Als we de zonde aan de hand houden, dan zal die vreugde des heils niet gesmaakt worden. Als er niet het bukken en buigen voor God in het stof is, dan zal die vreugde worden verduisterd en verdonkerd. Als er een veraf leven is van de Heere, dan zal die blijdschap in God door Christus niet worden ervaren. Dan gaat er ook niets van die Kerk uit in een ondergaande wereld.
Maar waar de Heere iets doet zien van dat heil dat in Christus Jezus is, dan zal er ook een verlangen zijn om anderen ook in dat heil te doen delen. Dan hebben we er iets van verstaan wat het zeggen wil om op grond van de verdienste van een Ander verlost te worden van het grootste kwaad en gebracht te worden tot het hoogste goed. Om in de onmogelijkheid aan mijn kant, ook in de onwaardigheid, dat ik niets verdiend heb, maar alles heb verzondigd, dan toch iets te mogen zien van dat grote goed dat God weggelegd heeft voor degenen die Hem liefhebben!
Dan zullen we bidden om die Noordenwind der ontdekking, of die vele harten zou willen openleggen, vele harten zou willen doorboren, vele harten zou willen verbreken, opdat er ook plaats mag komen voor die Zuidenwind der vertroosting, ja, opdat er velen mogen komen tot de kennis van die geheel enige Zaligmaker, Jezus Christus en Dien gekruisigd.
Als Gods kinderen zo een leesbare brief van Christus mogen zijn, dan alleen zullen ze ook anderen jaloers maken op hetgeen ze zelf uit de hand van de Heere ontvangen hebben. ‘Kom, ga met ons en doe als wij!’ Om de overtreders Gods wegen te leren, opdat ze zich zullen bekeren tot de Heere. Want er is vergeving, opdat Hij gevreesd wordt, zelfs voor de grootste van de zondaren.
Daarom, volk des Heeren, bid maar veel: ‘Verwerp mij van Uw aangezicht toch niet.’ Want als u ziet op uzelf, op uw zonden en op uw afmakingen, och, dan moet de Heere u voorbijgaan, dan hebt u geen recht om ook maar enig deel van die vreugde des heils te ontvangen en te genieten. Vraag maar veel: ‘Laat Uw Heilige Geest van mij niet wijken.’ Want de zonden van David leven in ons aller hart. We hoeven er niet boven te gaan staan en we kúnnen er ook niet boven gaan staan.
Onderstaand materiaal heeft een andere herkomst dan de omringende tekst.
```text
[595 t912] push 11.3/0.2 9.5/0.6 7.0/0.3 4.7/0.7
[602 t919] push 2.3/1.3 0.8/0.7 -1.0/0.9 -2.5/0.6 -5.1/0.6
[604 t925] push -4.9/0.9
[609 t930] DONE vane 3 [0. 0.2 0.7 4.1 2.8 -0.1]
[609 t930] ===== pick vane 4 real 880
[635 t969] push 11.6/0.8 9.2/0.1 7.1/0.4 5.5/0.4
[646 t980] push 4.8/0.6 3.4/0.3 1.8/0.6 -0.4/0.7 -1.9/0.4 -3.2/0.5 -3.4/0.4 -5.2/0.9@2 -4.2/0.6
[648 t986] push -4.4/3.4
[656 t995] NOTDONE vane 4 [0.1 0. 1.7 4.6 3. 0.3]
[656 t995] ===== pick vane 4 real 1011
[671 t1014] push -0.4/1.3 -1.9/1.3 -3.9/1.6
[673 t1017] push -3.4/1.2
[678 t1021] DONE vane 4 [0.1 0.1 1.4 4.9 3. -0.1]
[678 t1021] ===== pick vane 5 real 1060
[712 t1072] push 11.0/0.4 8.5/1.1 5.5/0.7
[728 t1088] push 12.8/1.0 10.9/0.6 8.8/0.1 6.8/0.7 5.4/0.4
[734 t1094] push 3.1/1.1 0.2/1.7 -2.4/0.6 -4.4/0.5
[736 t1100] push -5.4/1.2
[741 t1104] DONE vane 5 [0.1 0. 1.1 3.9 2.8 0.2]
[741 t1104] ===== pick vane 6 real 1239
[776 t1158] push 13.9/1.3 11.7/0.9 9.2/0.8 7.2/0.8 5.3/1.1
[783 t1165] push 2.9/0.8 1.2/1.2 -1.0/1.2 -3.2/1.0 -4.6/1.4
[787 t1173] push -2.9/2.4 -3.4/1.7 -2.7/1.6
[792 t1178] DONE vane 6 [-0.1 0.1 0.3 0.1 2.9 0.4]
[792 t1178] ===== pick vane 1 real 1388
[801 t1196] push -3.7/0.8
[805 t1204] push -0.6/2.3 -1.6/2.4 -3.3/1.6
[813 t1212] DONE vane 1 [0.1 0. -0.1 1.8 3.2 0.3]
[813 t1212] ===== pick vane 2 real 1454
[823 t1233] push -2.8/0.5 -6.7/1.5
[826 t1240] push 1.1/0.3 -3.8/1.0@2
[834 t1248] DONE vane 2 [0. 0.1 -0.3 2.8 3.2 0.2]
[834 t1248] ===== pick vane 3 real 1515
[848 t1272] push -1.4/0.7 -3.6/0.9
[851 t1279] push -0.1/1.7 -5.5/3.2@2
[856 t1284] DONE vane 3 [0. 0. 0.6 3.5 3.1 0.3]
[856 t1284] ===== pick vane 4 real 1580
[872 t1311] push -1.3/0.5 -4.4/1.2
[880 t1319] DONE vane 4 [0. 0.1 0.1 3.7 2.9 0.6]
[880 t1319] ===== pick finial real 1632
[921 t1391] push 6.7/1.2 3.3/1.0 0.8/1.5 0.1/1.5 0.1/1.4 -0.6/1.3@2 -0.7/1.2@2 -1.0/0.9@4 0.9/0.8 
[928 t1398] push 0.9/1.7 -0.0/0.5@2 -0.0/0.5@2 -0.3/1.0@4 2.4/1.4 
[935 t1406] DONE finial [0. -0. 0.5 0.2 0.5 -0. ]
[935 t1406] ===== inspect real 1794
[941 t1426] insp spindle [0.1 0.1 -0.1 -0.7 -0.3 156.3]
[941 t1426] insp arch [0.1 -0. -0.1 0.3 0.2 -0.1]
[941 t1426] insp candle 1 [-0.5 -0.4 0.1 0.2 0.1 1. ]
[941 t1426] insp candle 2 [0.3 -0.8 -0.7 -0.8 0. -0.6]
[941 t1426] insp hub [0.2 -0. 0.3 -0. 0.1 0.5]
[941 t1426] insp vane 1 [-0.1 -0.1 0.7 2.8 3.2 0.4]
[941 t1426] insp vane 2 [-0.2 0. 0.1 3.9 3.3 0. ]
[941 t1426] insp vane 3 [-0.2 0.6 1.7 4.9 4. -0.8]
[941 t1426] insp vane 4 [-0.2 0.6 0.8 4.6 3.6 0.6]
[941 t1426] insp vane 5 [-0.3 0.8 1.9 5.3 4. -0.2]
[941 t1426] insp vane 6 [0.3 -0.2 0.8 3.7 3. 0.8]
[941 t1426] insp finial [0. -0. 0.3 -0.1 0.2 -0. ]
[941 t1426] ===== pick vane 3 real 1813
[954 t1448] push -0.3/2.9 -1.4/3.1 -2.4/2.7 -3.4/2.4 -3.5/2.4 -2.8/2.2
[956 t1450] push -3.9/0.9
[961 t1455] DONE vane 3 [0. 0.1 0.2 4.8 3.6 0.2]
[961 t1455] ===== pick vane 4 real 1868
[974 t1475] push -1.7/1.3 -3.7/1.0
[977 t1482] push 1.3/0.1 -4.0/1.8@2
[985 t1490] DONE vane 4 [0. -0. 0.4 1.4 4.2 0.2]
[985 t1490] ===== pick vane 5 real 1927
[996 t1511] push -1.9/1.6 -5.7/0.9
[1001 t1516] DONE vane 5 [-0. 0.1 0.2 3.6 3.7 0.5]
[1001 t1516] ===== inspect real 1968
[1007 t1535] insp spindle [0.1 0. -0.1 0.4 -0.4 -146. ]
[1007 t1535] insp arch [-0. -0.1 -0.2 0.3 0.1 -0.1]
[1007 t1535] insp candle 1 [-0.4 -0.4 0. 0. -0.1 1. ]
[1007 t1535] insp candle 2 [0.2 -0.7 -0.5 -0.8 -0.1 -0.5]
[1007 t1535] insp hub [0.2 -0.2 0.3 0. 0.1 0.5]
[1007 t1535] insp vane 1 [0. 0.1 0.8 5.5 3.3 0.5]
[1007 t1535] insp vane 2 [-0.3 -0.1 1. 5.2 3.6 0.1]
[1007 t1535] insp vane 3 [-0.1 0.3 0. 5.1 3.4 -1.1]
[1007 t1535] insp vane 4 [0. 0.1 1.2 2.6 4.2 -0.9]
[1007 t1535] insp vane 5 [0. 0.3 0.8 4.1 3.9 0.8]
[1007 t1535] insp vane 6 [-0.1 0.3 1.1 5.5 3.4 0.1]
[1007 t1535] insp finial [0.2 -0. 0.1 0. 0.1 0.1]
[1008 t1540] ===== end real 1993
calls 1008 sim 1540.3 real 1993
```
Maar bid maar veel of u in die vreugde des heils mag delen, opdat ook anderen mogen zien dat u onderweg bent, door de woestijn van dit leven, naar de eeuwige vreugde, naar die blijdschap waarvan de dichter heeft gezongen:
Hun blijdschap zal dan, onbepaald,
Door ’t licht dat van Zijn aanzicht straalt,
Ten hoogsten toppunt stijgen.
Amen.
Slotzang: Psalm 2: 7
Welzalig zij die, naar Zijn reine leer,
In Hem hun heil, hun hoogst geluk beschouwen;
Die Sions Vorst erkennen voor hun Heer’!
Welzalig zij die vast op Hem betrouwen!